A larger number of Party members joined at quite a late stage, simply because it had become impossible to have a career or further any other form of ambition without joining. While there have been countless books written about the rise of Hitler, Travelers in the Third Reich relies on firsthand accounts by foreigners to convey what it was really like to visit, study or vacation in Germany during the 1920s and ’30s. Choosing the beautiful German resort of Oberstdorf as a small village representing a microcosm of everyday life in Germany under the Nazis, this book is a very readable and (as much as anything set during those awful times can be) very enjoyable read. Apart from the fact that the author compares many historical facts and events of Nazi Germany with life in the village and its inhabitants, she has succeeded in giving victims a name and a face, and the story of the much loved little Theodor from Oberstdorf, who was euthanized because he was born blind, broke my heart.At the same time, the authors made the readers aware that their writings presented a generic historical presentation of ordinary village life during these times.

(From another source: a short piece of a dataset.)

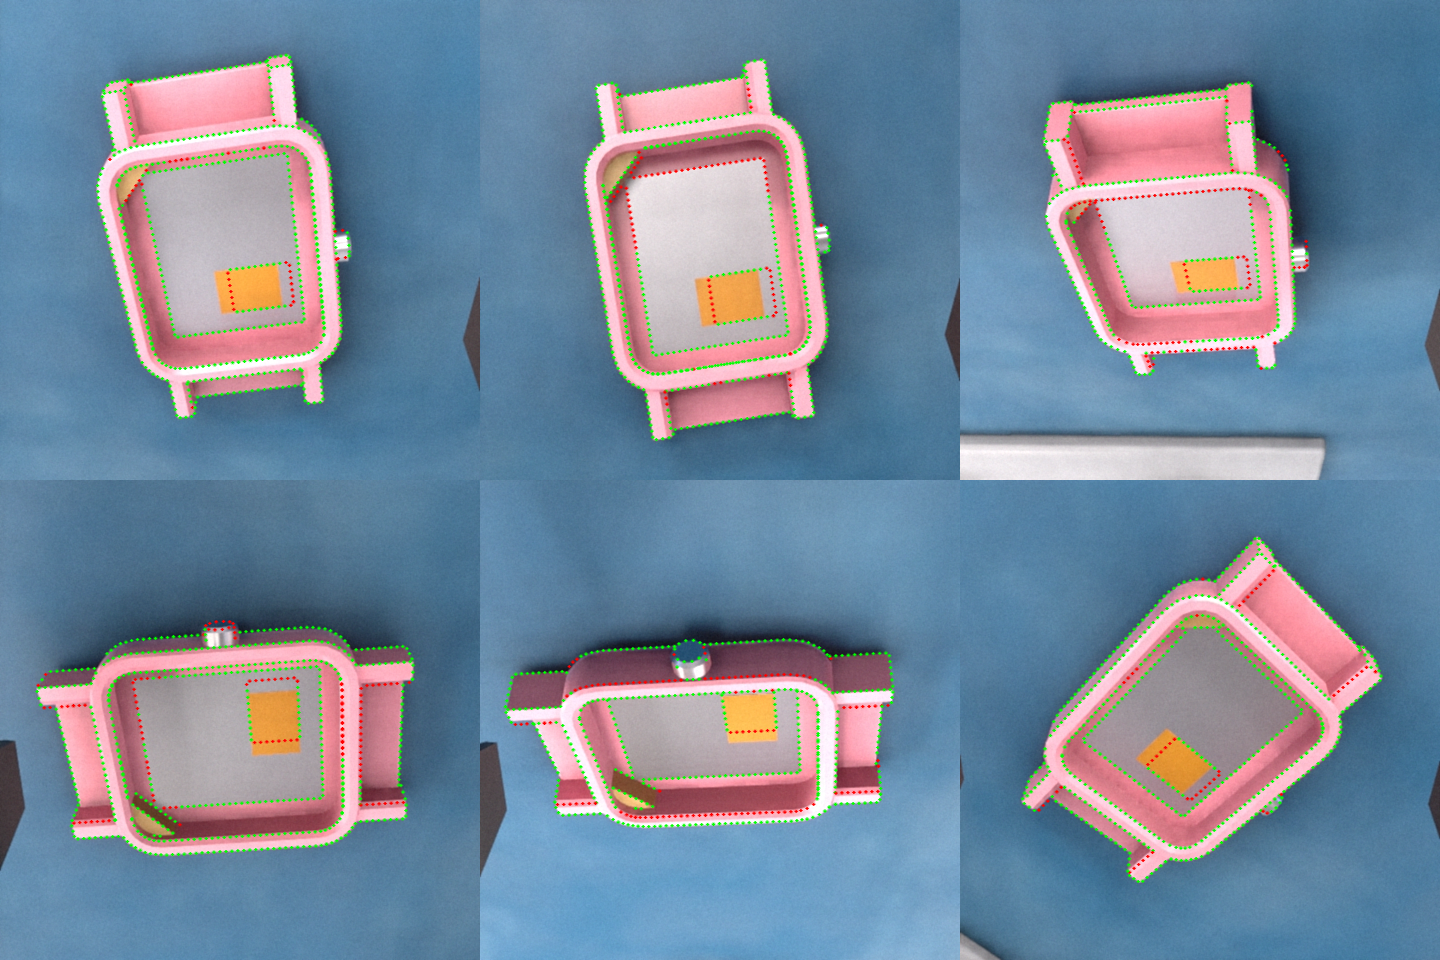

The delicacy of his position as a moderate Nazi mayor is illustrated by an anecdote that recounts how during the war he publicly reprimanded a woman for criticising the regime but then privately advised her just to be careful not to say such things to him when others were present. by Henriëtte Laman Trip-de Beaufort (1890-1982), where Jewish children were admitted, who were provided with false papers and brought to Switzerland. When armed conflict began, casualties among Oberstdorf’s men were low, but they spiralled upwards when the campaign in the east began.Those who joined simply to further their own interests could easily be incentivised to do anything Hitler wanted them to do.